"PPDB ini selalu ribut, sudah langganan. Apalagi zonasi ini sudah diberlakukan lima tahun, sampai hari ini masih ribut," kata Koordinator Nasional Jaringan Pemantau Pendidikan Indonesia (JPPI) Ubaid Matraji, dalam diskusi daring, Jumat, 3 Juli 2020.
Menurut Ubaid, akar masalah bukan datang dari masyarakat. Namun, kebijakkan pemerintah terkait PPDB tidak pernah matang dan menyesuaikan dengan kondisi lapangan.
"Mau meratakan pendidikan, tapi di daerah terus buat sekolah favorit, sekolah model.

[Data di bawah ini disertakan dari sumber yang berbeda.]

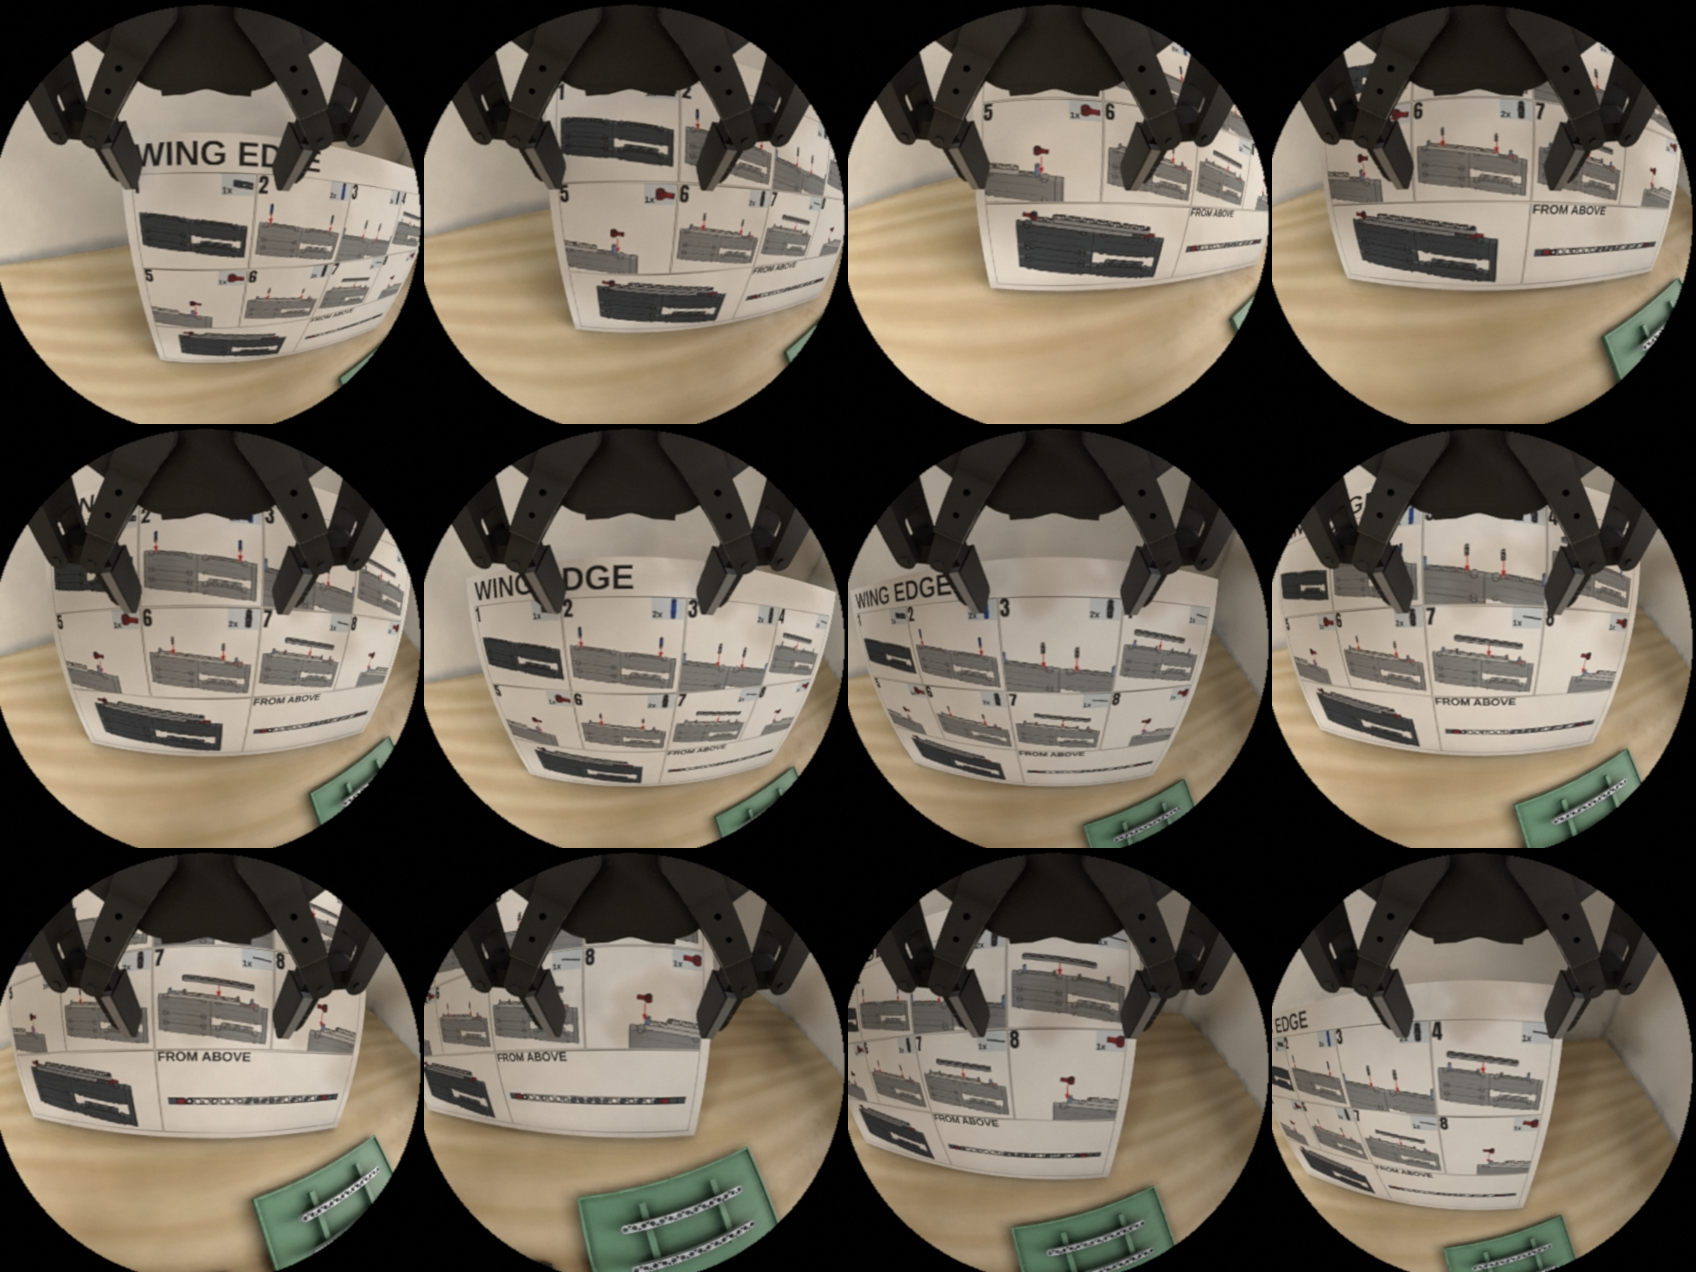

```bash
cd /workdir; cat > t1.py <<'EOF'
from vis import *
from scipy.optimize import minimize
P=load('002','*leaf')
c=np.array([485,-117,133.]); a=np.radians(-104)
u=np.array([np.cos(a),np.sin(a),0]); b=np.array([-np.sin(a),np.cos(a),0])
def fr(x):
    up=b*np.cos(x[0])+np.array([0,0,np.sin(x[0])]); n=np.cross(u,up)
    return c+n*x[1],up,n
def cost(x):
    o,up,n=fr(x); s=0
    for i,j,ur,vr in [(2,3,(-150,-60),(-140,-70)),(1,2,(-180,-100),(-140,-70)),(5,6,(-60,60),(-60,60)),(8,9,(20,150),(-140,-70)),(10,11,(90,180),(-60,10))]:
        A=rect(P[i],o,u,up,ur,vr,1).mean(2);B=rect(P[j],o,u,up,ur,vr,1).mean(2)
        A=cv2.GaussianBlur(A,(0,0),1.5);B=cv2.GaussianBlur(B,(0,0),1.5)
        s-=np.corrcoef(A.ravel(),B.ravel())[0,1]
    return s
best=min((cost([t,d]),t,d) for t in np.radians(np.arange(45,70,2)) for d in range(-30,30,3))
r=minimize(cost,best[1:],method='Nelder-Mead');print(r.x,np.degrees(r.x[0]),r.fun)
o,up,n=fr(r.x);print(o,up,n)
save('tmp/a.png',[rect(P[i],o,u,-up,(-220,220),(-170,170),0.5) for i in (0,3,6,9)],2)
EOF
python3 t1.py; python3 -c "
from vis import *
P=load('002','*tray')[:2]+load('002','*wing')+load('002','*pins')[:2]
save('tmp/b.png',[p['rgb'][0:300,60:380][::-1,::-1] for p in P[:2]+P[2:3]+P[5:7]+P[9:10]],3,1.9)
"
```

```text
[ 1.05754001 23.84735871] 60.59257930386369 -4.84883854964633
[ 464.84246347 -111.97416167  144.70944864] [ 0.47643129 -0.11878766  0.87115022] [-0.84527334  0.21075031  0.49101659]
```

Orang jadi berebut dan berjubel. Kalau daya tampung tidak ada jadinya marah," lanjut Ubaid.
Bagi Ubaid, langkah yang disebut pemerataan pendidikan ialah menyamakan kualitas guru dan sekolah. Jadi, siswa maupun orang tua tidak dibutakan untuk mengantri ke sekolah favorit.
Baca: PPDB di Jember Diduga Marak Manipulasi Domisili
Ubaid menambahkan, DKI Jakarta justru malah membuat aturan seleksi usia. Ia mengakui, kebijakan ini bisa mengakomodasi siswa berusia tua masuk ke sekolah negeri, namun ternyata muncul masalah baru.
"Yang muda-muda kan jadinya tergeser. Ini kan diskriminatif layanan pendidikan. Gara-gara usia dia tidak dapat layanan pendidikan. Harusnya semua orang berhak mendapatkan layanan," ungkap Ubaid.